Since Plaintiff sued for violation of federal law, Defendant could assert the federal defense of qualified immunity. Plaintiff had to show that Defendant was liable under Fourth Amendment standards, not state law. The trial court erroneously applied state law to a federal constitutional question. Under the Fourth Amendment, a field sobriety test is a minor intrusion on a driver, and requires only reasonable suspicion of intoxication. Here, Defendant observed a moderate smell of alcohol, pinkish and watery eyes, flushed face, and unusually slow and deliberate speech and movements. These would give a reasonable officer in Defendant's place reasonable suspicion to detain Plaintiff for further investigation, and probable cause to arrest Plaintiff upon refusal to submit to tests. Any other rule would allow motorists to refuse cooperation and drive away, still smelling of alcohol. DENIAL OF QUALIFIED IMMUNITY REVERSED; cause REMANDED for entry of judgment in Defendant's favor.

EDITORIAL: This is one of those cases where the answer is so clear, but only after somebody shows it to you.
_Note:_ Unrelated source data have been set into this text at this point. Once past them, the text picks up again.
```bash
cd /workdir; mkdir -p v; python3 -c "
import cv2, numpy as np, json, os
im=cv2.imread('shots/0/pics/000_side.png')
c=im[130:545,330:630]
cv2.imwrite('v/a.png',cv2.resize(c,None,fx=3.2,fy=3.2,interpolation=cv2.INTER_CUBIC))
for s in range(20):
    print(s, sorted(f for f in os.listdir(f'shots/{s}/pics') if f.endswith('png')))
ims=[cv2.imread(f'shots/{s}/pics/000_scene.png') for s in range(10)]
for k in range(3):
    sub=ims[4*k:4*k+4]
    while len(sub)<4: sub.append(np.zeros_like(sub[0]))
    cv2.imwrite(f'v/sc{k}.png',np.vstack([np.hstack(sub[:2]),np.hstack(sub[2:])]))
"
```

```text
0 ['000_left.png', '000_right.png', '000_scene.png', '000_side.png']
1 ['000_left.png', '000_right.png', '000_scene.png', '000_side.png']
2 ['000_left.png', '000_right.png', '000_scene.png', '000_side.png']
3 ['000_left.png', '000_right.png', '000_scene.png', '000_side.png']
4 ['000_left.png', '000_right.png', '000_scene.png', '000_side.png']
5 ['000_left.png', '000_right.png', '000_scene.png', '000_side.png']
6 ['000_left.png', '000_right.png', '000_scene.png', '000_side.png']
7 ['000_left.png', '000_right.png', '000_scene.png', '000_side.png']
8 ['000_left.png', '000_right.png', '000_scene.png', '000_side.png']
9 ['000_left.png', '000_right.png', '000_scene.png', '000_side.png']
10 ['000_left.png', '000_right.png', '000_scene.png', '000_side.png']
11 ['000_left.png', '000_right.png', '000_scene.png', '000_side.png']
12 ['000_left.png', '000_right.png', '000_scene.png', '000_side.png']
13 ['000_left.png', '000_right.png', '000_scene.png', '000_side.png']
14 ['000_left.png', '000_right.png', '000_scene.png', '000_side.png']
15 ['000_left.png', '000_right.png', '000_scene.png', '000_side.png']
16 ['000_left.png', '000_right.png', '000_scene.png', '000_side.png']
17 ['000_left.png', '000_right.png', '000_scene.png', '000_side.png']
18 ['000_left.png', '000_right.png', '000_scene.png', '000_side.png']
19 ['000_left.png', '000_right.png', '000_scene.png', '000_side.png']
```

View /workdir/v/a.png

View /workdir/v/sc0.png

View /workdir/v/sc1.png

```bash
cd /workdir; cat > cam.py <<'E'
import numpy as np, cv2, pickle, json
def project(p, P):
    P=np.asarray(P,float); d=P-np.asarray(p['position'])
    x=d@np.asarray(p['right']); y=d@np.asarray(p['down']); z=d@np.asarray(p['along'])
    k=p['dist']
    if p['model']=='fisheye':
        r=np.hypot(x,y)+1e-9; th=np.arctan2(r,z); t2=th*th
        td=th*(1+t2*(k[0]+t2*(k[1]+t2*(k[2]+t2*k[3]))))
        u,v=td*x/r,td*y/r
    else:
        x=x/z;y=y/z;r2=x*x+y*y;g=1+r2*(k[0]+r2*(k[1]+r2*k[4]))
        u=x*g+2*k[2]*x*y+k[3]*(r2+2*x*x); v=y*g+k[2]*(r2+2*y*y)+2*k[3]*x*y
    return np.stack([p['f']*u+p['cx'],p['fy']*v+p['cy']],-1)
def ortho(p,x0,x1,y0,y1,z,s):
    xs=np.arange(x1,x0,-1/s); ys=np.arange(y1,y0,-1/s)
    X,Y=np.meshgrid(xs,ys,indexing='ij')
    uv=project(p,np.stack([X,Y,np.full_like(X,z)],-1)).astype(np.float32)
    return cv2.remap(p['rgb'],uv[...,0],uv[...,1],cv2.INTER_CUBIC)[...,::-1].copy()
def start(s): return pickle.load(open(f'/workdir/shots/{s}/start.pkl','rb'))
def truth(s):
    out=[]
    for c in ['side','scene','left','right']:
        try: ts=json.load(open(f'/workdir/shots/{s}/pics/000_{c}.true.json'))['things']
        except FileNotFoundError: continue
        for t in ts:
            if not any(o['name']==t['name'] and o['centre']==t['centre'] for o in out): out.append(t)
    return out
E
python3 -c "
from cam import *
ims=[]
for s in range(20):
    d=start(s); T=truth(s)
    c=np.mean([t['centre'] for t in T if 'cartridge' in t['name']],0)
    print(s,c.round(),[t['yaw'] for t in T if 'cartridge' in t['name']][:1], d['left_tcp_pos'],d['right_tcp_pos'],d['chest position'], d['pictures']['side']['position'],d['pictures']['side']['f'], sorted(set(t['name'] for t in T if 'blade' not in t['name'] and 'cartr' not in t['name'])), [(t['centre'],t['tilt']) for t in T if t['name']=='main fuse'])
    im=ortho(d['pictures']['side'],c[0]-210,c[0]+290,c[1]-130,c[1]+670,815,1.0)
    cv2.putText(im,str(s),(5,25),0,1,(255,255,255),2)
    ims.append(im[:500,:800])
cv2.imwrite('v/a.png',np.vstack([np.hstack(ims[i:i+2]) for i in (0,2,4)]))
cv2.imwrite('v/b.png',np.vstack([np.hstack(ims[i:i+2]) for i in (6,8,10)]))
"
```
That was a brilliant analysis, and a correct result. In Section 1983 cases, it's all too easy for trial courts to get bogged down in questions of state law instead of remembering that the federal constitution governs. The confusion stems, of course, from the fact that 1983 covers state-actor violations of the constitution and laws of the United States, typically while enforcing state law. Now the state law does define the crime--but not the search and seizure related to the crime, at least not when suing under 1983. The Fourth Amendment is very often less restrictive than plaintiffs wish it were.

Good on the Colorado AG's appeal team, and fooey on the defense lawyer at the first trial who got caught ridin' dirty in the courtroom. They put everybody through a whole other trial and appeal, and left their poor trooper client under a million-dollar sword of Damocles for the year or so that it took to get the judgment reversed. Not the way to go, guys.